When Sodco took over the farm, it was turned over completely to sod, specifically bluegrass fescue. Over the years, the farm’s crops have been changed to also include bentgrass and turf type tall fescue – including Black Beauty Sod, as well as alternative crops as part of Sodco’s rotation initiatives.

2001

The development rights to 400 acres of farmland were sold, preserving forever the land as a farm and open space.  The future of the farm is a bright one as Sodco embraces crop rotations, soil health, the latest in technology and innovation to continue producing New England’s Finest Sod.

2008

SODCO starting growing corn as both a cover crop and for fuel. When the oil prices starting climbing, corn was a more affordable option. SODCO installed two corn boilers, one for the farm offices and second for two residents on the farms property. SODCO has been selling the corn to a number of different customers over the years, from our own employees to a local whiskey company.

2010

SODCO starting growing Turf Type Tall Fescue sod. After a few years of hearing complaints on how much fertilizer and inputs have to be put into the traditional bluegrass lawn, SODCO looked for an alternative product that still has the same or better qualities as the Bluegrass. After years of trying to find the right varieties and the best way to treat the sod we had success!

2011-2012

SODCO starting growing Jonathan Green Black Beauty Tall Fescue. Once SODCO and Jonathan Green starting their relationship, it was a great partnership! SODCO has been exclusively growing Black Beauty and no other Tall Fescue, as our alternative sod ever since! SODCO took the Black beauty’s “American Lawn” and transformed it into a product for all! Golf courses starting using the Black beauty on bunker banks, step cut and rough areas. Universities have starting using it on quads. A few years ago, SODCO sampled the Black Beauty at a shortcut height. Shortcut Black Beauty opened another door for SODCO and Jonathan Green Black Beauty! It has been used on tee boxes, range boxes, fairways, and croquet courts!

2013

SODCO’s farm manager was approached by a seed company to grow a tall fescue Microclover™ blend for a sports field in Brooklyn NY. The project was very hush hush until it passed all compliances. In 2015 it passed everything with flying colors, we starting selling the product to our customers!

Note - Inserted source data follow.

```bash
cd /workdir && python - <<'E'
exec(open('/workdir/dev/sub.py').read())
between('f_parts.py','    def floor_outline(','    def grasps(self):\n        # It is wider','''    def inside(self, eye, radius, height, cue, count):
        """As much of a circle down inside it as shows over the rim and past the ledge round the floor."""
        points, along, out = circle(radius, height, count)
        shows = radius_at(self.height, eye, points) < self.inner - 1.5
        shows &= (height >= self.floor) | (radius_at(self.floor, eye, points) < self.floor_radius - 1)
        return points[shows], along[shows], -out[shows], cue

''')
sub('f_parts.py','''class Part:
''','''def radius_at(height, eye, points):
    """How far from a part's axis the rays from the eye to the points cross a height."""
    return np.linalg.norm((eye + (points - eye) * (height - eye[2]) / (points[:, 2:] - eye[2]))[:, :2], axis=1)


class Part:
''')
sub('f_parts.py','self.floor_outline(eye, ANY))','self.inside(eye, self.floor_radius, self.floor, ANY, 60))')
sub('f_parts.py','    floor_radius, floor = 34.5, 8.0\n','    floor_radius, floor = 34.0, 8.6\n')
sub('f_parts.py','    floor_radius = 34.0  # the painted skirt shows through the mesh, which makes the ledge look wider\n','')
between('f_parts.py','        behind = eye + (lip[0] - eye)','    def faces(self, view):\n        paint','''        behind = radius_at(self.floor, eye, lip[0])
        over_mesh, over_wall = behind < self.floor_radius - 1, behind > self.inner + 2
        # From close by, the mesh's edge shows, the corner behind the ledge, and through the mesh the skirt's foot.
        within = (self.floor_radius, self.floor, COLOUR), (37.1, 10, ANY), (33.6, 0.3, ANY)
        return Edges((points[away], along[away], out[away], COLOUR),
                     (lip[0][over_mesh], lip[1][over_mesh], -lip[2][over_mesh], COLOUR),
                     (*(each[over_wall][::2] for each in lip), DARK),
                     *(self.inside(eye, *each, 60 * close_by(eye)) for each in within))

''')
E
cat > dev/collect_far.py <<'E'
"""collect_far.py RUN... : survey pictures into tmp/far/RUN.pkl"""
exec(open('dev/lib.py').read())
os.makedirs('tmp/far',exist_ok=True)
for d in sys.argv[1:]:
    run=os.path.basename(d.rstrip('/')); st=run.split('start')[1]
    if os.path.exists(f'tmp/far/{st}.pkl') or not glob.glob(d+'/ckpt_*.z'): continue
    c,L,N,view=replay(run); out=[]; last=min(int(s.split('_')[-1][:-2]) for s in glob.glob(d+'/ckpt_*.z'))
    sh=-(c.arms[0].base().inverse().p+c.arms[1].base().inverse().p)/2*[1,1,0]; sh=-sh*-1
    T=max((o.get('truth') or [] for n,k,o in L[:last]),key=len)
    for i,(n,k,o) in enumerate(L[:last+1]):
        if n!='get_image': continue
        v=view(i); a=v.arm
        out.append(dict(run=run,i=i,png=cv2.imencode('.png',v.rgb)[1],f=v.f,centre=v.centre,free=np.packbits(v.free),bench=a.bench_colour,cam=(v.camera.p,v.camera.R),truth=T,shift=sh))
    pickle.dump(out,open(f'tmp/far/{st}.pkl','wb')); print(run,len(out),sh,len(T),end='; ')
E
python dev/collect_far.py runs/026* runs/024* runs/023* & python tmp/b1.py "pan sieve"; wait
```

After a few years of orders here and there, SODCO showcased the Microclover™ Black Beauty on This Old House! The Microclover™ was used at the Idea House in Narragansett and the NET Zero project in Jamestown. SODCO received an ample amount of emails and phone calls about the Microclover™ after the episode aired.

2018

SODCO grew tomatoes, peppers and squash in between rows of Microclover™. We used the grass clippings as a mulch to keep the weeds out! We sold the vegetables to a local grocery store and a local pizza place. After the growing season was over for the crop we over seeded the area with Micoclover™, it filled in just before the winter. We also grew an acre and a half of sunflowers. The sunflowers made for a great summer view, after the flowers were done for the season they were tilled back into the soil. Turns out sunflowers can be a great cover crop for turfgrass.